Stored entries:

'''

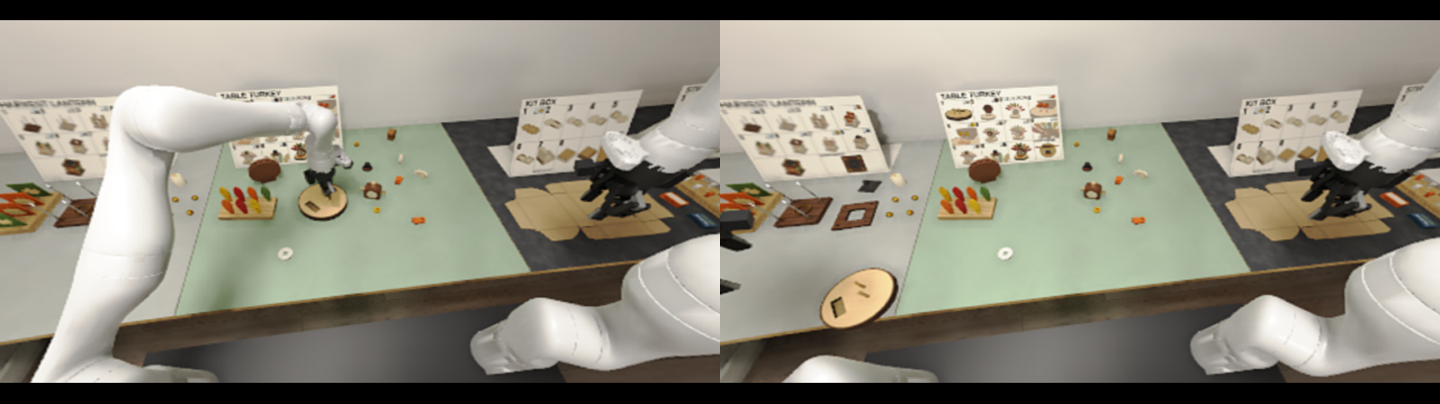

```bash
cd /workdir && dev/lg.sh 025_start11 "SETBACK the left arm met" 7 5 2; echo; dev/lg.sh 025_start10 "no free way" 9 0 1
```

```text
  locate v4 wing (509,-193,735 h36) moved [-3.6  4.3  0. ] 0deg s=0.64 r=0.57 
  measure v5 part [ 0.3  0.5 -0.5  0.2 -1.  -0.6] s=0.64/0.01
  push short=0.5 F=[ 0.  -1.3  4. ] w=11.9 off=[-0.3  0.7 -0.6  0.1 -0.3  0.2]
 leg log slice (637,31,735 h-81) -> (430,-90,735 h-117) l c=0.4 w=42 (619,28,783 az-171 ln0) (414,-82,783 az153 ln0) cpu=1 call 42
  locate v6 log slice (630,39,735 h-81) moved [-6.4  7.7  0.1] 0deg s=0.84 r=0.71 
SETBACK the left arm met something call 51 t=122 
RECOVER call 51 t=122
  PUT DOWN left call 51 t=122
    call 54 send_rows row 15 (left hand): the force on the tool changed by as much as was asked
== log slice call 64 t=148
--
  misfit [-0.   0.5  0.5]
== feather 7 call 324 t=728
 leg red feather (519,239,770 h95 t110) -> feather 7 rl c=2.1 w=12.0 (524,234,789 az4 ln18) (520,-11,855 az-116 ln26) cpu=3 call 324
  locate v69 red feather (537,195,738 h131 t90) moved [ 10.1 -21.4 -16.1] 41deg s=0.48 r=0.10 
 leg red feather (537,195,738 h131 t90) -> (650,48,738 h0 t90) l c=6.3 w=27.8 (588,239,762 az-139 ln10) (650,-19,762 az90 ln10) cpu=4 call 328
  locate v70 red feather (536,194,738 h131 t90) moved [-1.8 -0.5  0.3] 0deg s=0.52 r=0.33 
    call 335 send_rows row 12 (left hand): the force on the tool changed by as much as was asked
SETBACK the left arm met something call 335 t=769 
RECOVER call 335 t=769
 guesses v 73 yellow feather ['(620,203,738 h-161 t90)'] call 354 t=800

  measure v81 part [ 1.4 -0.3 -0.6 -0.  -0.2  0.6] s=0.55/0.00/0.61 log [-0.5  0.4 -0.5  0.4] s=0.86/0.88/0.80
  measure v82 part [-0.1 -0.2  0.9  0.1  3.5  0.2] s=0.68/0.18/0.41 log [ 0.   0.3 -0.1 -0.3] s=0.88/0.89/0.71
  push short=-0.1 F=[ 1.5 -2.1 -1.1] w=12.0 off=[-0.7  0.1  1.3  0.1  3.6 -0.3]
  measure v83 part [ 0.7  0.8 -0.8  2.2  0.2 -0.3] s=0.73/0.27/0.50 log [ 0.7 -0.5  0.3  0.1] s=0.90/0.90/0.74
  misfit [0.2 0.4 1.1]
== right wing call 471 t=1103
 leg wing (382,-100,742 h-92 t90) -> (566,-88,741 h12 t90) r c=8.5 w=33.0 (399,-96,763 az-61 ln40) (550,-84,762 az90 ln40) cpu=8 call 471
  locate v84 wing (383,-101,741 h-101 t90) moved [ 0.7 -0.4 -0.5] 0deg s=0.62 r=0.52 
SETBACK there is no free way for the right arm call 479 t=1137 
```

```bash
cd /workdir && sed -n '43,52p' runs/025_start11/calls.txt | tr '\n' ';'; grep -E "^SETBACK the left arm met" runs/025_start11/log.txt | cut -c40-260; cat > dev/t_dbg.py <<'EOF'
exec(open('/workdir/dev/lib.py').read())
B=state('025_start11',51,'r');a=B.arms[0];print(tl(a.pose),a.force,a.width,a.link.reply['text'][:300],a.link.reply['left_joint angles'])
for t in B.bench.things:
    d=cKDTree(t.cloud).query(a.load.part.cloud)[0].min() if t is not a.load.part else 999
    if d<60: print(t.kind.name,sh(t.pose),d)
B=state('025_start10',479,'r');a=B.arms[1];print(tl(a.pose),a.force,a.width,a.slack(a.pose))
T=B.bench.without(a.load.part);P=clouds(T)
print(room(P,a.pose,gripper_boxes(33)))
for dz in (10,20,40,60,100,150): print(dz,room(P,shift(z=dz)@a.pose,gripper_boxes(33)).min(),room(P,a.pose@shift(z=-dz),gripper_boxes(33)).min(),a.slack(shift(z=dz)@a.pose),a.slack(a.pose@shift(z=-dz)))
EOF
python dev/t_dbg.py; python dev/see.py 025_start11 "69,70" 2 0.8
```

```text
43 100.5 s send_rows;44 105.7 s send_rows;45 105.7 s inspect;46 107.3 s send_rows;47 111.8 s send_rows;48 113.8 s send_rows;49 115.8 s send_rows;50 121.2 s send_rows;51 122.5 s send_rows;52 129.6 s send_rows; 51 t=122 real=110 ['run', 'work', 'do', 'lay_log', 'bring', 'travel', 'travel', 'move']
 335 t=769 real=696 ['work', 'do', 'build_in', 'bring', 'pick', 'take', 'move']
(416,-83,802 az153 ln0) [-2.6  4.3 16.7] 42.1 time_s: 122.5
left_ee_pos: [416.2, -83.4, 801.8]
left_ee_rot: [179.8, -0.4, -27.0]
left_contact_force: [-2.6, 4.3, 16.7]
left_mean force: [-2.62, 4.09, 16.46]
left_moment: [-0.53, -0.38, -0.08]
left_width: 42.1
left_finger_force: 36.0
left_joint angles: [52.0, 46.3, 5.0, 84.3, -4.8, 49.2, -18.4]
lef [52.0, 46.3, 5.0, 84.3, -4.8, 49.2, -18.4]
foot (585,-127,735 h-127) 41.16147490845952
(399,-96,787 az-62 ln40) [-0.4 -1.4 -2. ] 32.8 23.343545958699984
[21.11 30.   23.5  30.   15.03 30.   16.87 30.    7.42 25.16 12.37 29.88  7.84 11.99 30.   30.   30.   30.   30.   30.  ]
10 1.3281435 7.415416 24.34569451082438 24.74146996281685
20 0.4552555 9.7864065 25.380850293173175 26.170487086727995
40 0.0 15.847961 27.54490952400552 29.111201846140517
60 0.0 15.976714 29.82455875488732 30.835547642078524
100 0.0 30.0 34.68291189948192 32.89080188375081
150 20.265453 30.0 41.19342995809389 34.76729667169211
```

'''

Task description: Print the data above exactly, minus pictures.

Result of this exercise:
```bash
cd /workdir && dev/lg.sh 025_start11 "SETBACK the left arm met" 7 5 2; echo; dev/lg.sh 025_start10 "no free way" 9 0 1
```

```text
  locate v4 wing (509,-193,735 h36) moved [-3.6  4.3  0. ] 0deg s=0.64 r=0.57 
  measure v5 part [ 0.3  0.5 -0.5  0.2 -1.  -0.6] s=0.64/0.01
  push short=0.5 F=[ 0.  -1.3  4. ] w=11.9 off=[-0.3  0.7 -0.6  0.1 -0.3  0.2]
 leg log slice (637,31,735 h-81) -> (430,-90,735 h-117) l c=0.4 w=42 (619,28,783 az-171 ln0) (414,-82,783 az153 ln0) cpu=1 call 42
  locate v6 log slice (630,39,735 h-81) moved [-6.4  7.7  0.1] 0deg s=0.84 r=0.71 
SETBACK the left arm met something call 51 t=122 
RECOVER call 51 t=122
  PUT DOWN left call 51 t=122
    call 54 send_rows row 15 (left hand): the force on the tool changed by as much as was asked
== log slice call 64 t=148
--
  misfit [-0.   0.5  0.5]
== feather 7 call 324 t=728
 leg red feather (519,239,770 h95 t110) -> feather 7 rl c=2.1 w=12.0 (524,234,789 az4 ln18) (520,-11,855 az-116 ln26) cpu=3 call 324
  locate v69 red feather (537,195,738 h131 t90) moved [ 10.1 -21.4 -16.1] 41deg s=0.48 r=0.10 
 leg red feather (537,195,738 h131 t90) -> (650,48,738 h0 t90) l c=6.3 w=27.8 (588,239,762 az-139 ln10) (650,-19,762 az90 ln10) cpu=4 call 328
  locate v70 red feather (536,194,738 h131 t90) moved [-1.8 -0.5  0.3] 0deg s=0.52 r=0.33 
    call 335 send_rows row 12 (left hand): the force on the tool changed by as much as was asked
SETBACK the left arm met something call 335 t=769 
RECOVER call 335 t=769
 guesses v 73 yellow feather ['(620,203,738 h-161 t90)'] call 354 t=800

  measure v81 part [ 1.4 -0.3 -0.6 -0.  -0.2  0.6] s=0.55/0.00/0.61 log [-0.5  0.4 -0.5  0.4] s=0.86/0.88/0.80
  measure v82 part [-0.1 -0.2  0.9  0.1  3.5  0.2] s=0.68/0.18/0.41 log [ 0.   0.3 -0.1 -0.3] s=0.88/0.89/0.71
  push short=-0.1 F=[ 1.5 -2.1 -1.1] w=12.0 off=[-0.7  0.1  1.3  0.1  3.6 -0.3]
  measure v83 part [ 0.7  0.8 -0.8  2.2  0.2 -0.3] s=0.73/0.27/0.50 log [ 0.7 -0.5  0.3  0.1] s=0.90/0.90/0.74
  misfit [0.2 0.4 1.1]
== right wing call 471 t=1103
 leg wing (382,-100,742 h-92 t90) -> (566,-88,741 h12 t90) r c=8.5 w=33.0 (399,-96,763 az-61 ln40) (550,-84,762 az90 ln40) cpu=8 call 471
  locate v84 wing (383,-101,741 h-101 t90) moved [ 0.7 -0.4 -0.5] 0deg s=0.62 r=0.52 
SETBACK there is no free way for the right arm call 479 t=1137 
```

```bash
cd /workdir && sed -n '43,52p' runs/025_start11/calls.txt | tr '\n' ';'; grep -E "^SETBACK the left arm met" runs/025_start11/log.txt | cut -c40-260; cat > dev/t_dbg.py <<'EOF'
exec(open('/workdir/dev/lib.py').read())
B=state('025_start11',51,'r');a=B.arms[0];print(tl(a.pose),a.force,a.width,a.link.reply['text'][:300],a.link.reply['left_joint angles'])
for t in B.bench.things:
    d=cKDTree(t.cloud).query(a.load.part.cloud)[0].min() if t is not a.load.part else 999
    if d<60: print(t.kind.name,sh(t.pose),d)
B=state('025_start10',479,'r');a=B.arms[1];print(tl(a.pose),a.force,a.width,a.slack(a.pose))
T=B.bench.without(a.load.part);P=clouds(T)
print(room(P,a.pose,gripper_boxes(33)))
for dz in (10,20,40,60,100,150): print(dz,room(P,shift(z=dz)@a.pose,gripper_boxes(33)).min(),room(P,a.pose@shift(z=-dz),gripper_boxes(33)).min(),a.slack(shift(z=dz)@a.pose),a.slack(a.pose@shift(z=-dz)))
EOF
python dev/t_dbg.py; python dev/see.py 025_start11 "69,70" 2 0.8
```

```text
43 100.5 s send_rows;44 105.7 s send_rows;45 105.7 s inspect;46 107.3 s send_rows;47 111.8 s send_rows;48 113.8 s send_rows;49 115.8 s send_rows;50 121.2 s send_rows;51 122.5 s send_rows;52 129.6 s send_rows; 51 t=122 real=110 ['run', 'work', 'do', 'lay_log', 'bring', 'travel', 'travel', 'move']
 335 t=769 real=696 ['work', 'do', 'build_in', 'bring', 'pick', 'take', 'move']
(416,-83,802 az153 ln0) [-2.6  4.3 16.7] 42.1 time_s: 122.5
left_ee_pos: [416.2, -83.4, 801.8]
left_ee_rot: [179.8, -0.4, -27.0]
left_contact_force: [-2.6, 4.3, 16.7]
left_mean force: [-2.62, 4.09, 16.46]
left_moment: [-0.53, -0.38, -0.08]
left_width: 42.1
left_finger_force: 36.0
left_joint angles: [52.0, 46.3, 5.0, 84.3, -4.8, 49.2, -18.4]
lef [52.0, 46.3, 5.0, 84.3, -4.8, 49.2, -18.4]
foot (585,-127,735 h-127) 41.16147490845952
(399,-96,787 az-62 ln40) [-0.4 -1.4 -2. ] 32.8 23.343545958699984
[21.11 30.   23.5  30.   15.03 30.   16.87 30.    7.42 25.16 12.37 29.88  7.84 11.99 30.   30.   30.   30.   30.   30.  ]
10 1.3281435 7.415416 24.34569451082438 24.74146996281685
20 0.4552555 9.7864065 25.380850293173175 26.170487086727995
40 0.0 15.847961 27.54490952400552 29.111201846140517
60 0.0 15.976714 29.82455875488732 30.835547642078524
100 0.0 30.0 34.68291189948192 32.89080188375081
150 20.265453 30.0 41.19342995809389 34.76729667169211
```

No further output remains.